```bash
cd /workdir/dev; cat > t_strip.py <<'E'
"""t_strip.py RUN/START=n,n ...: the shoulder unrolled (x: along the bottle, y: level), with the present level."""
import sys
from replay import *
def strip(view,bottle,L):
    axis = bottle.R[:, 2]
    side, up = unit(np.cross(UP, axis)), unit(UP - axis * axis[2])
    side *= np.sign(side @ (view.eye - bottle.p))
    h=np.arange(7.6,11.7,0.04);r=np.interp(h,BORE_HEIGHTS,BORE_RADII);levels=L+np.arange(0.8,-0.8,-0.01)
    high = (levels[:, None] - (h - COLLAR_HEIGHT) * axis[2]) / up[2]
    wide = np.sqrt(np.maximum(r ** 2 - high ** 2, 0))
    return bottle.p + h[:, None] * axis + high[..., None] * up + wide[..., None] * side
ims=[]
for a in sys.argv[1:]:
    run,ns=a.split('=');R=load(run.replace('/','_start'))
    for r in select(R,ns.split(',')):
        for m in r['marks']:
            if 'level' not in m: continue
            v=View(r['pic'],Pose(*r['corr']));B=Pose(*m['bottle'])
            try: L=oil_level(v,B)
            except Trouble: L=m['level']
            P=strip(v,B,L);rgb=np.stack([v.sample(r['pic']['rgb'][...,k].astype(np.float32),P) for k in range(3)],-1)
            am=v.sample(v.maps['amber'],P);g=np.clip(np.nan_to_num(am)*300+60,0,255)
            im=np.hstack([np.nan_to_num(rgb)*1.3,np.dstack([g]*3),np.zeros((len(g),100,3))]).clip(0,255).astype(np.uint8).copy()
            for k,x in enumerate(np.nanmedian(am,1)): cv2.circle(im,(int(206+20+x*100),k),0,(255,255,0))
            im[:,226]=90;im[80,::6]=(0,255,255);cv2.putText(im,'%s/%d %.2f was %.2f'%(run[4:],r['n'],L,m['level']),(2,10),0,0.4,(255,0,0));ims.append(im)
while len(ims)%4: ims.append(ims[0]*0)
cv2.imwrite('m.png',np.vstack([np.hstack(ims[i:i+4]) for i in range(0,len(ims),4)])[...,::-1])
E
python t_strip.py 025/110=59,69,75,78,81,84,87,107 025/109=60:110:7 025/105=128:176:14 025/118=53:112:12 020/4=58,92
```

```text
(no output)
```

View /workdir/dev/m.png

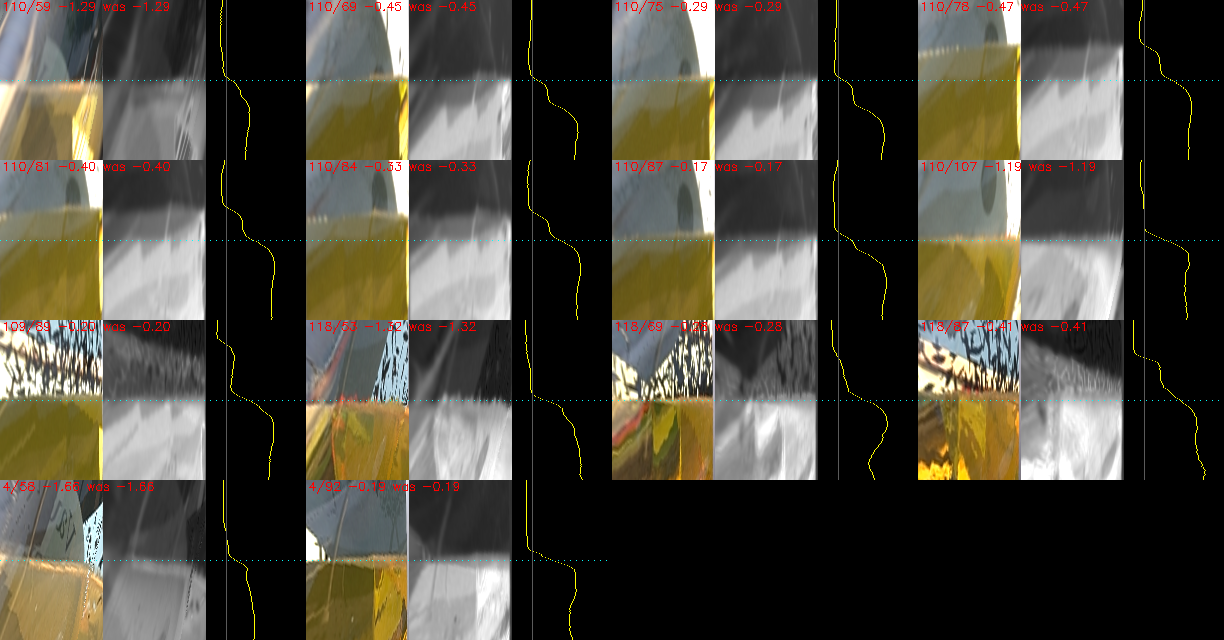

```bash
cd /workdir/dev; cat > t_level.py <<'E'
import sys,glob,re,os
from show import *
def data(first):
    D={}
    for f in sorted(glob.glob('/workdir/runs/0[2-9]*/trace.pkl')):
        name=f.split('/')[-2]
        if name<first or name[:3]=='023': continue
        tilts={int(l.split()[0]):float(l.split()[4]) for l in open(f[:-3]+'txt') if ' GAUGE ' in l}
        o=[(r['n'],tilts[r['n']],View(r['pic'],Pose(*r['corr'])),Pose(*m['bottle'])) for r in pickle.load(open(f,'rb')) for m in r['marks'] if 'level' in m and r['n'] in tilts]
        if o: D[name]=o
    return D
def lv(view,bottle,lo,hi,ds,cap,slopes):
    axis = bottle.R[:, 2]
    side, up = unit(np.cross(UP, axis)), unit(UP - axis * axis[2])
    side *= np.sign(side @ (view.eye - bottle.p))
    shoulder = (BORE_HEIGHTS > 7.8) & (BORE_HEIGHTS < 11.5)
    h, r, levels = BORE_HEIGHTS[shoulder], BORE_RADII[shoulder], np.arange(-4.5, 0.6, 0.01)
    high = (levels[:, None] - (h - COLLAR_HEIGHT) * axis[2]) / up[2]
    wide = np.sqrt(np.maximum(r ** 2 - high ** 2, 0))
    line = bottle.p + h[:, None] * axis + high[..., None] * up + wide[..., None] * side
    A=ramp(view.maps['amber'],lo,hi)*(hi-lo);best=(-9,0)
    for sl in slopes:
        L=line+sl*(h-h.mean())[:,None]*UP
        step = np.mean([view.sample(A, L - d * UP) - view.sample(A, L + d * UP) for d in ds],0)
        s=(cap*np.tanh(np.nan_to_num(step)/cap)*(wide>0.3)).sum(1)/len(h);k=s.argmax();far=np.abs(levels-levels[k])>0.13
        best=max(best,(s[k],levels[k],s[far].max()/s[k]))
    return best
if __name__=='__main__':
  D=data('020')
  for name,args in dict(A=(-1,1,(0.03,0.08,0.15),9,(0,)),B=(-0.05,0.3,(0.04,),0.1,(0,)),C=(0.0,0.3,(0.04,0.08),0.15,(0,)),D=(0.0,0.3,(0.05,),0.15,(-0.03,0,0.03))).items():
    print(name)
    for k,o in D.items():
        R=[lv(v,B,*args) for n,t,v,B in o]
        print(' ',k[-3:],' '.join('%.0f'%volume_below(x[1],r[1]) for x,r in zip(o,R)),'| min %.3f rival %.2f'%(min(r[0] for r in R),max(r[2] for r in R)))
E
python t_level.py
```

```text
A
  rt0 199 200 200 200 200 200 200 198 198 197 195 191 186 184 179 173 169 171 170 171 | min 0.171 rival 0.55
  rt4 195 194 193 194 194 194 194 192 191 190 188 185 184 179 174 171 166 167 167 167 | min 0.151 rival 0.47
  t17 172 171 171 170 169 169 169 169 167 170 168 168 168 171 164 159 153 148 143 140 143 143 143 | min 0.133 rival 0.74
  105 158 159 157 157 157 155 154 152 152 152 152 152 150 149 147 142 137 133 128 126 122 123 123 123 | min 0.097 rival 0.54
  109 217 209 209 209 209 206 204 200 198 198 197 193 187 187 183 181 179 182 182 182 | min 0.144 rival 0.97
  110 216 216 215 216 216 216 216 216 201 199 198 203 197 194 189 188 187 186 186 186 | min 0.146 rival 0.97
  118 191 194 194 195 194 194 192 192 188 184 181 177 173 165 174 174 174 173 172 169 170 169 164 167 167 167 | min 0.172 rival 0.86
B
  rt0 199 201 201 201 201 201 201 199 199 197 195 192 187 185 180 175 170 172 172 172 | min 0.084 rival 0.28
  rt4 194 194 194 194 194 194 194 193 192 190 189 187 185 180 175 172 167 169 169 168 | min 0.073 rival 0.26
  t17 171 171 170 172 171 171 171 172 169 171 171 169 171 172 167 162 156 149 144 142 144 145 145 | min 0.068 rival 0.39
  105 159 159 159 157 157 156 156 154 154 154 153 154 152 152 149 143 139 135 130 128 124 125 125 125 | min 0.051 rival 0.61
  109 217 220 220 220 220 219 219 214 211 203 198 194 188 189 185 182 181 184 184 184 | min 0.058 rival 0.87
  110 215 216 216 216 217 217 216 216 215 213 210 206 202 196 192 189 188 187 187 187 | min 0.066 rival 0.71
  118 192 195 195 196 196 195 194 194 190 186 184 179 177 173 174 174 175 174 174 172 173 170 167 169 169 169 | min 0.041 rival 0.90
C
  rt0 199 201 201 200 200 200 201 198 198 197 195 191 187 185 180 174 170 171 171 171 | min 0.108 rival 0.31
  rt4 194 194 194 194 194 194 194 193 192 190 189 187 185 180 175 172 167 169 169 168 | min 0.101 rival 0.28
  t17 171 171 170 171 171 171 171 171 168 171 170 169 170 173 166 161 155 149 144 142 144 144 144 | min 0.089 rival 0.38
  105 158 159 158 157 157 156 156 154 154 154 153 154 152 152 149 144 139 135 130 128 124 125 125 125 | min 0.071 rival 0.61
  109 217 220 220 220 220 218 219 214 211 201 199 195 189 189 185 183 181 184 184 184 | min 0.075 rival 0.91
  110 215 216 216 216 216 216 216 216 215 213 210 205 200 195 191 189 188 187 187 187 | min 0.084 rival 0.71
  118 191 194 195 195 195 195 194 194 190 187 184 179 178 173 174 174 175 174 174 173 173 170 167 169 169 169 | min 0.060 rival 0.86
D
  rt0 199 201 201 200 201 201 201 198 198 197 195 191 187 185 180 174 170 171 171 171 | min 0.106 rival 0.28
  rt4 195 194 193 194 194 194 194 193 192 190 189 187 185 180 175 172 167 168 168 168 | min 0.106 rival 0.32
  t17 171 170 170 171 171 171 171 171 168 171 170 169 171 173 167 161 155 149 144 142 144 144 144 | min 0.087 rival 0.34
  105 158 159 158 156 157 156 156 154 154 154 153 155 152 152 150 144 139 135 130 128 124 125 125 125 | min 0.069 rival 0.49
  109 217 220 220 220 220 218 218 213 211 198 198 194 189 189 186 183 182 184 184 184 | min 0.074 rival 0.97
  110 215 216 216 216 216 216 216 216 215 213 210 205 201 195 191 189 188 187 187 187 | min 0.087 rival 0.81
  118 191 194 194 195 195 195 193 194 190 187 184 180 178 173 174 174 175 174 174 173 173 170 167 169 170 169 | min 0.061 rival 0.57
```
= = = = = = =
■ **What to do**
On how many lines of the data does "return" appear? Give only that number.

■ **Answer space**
3